What is going on here? In vino veritas? Francois Vase by Kleitias (painter) and Ergotimos (potter) Black figure volute krater from Chiusis, Greece c570BCE


Francois Vase by Kleitias (painter) and Ergotimos (potter) Black figure volute krater from Chiusis, Greece c570BCE

Now in the Museo Archeologico, Florence, Archaic, black-figure
(ProtoAttic Style)

Proto means early and Attic refers to the region that it is from.

Formal Analysis
This is called a “volute krater” because the handles on either side are very similar to the volutes that are found in architecture. It’s also called a krater because it was used as a large bowl to mix wine and water together in. Look back at the beginning of this chapter and you’ll see the different shapes.

The reason why the formal elements of this vase are important is basically because it becomes more realistic than earlier pottery we’ve looked at. The vase that represented Polyphemus although it’s orientalized and the figures are outlines and are fairly realistic it doesn’t represent a high degree of naturalism. In this vase the figures are little bit more lifelike and defined more clearly. Most of the figures are almost silhouettes that are done in what’s called “black figure style.” The black figure style is a style of representing the human form in which the artist completely paints a silhouette of the figure in dark glaze and then etches away with a sharp needle the details of the figure. In this black figure style vase some of the figures have faces that are glazed with a lighter color glaze than the clay is. However, a majority of the figures are represented in complete black figure.

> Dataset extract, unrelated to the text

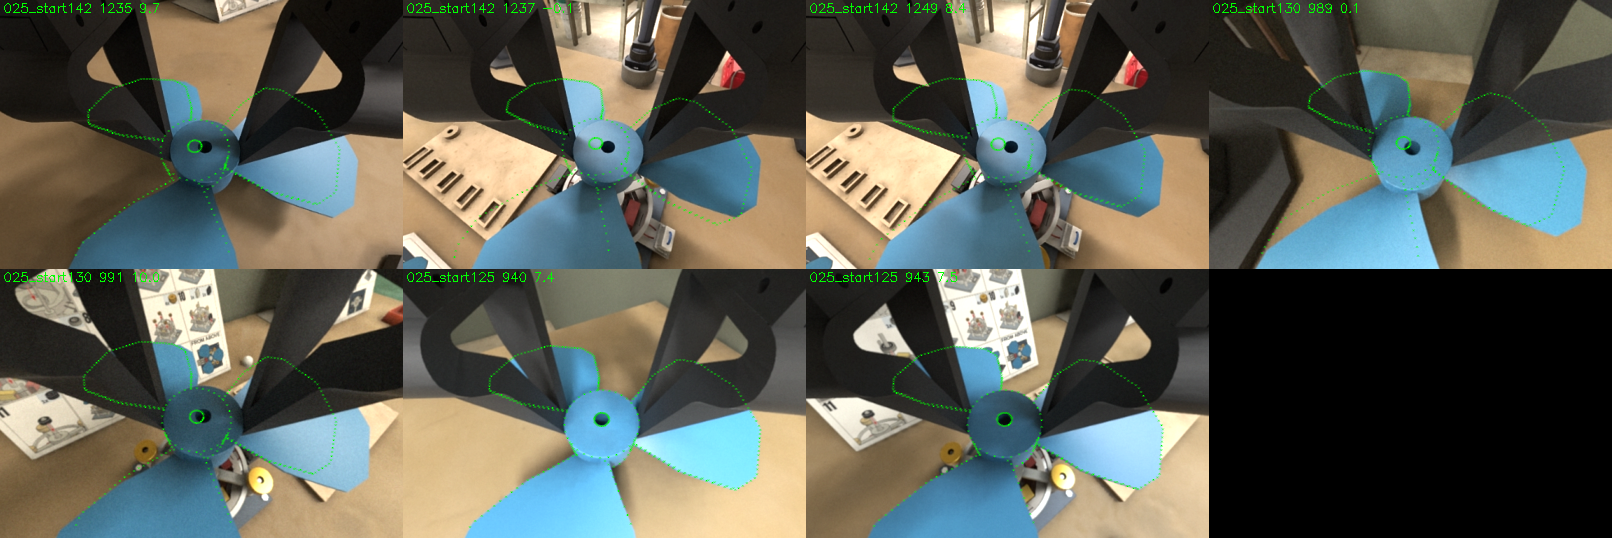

The other formal qualities that are important about this vase are that the vase is much busier and has many more frets or bands to it than the earlier vase representing the blinding of Polythemus. In fact it’s packed with more than 200 figures. ) exhibits “ horror vacui” but does not contain the rosettes and ornaments of the Orientalizing period. Another interesting innovation is the introduction of the written word into vase painting. Interspersed between all of the figures almost like labels in a comic book are the names and titles of the different characters represented on the vase.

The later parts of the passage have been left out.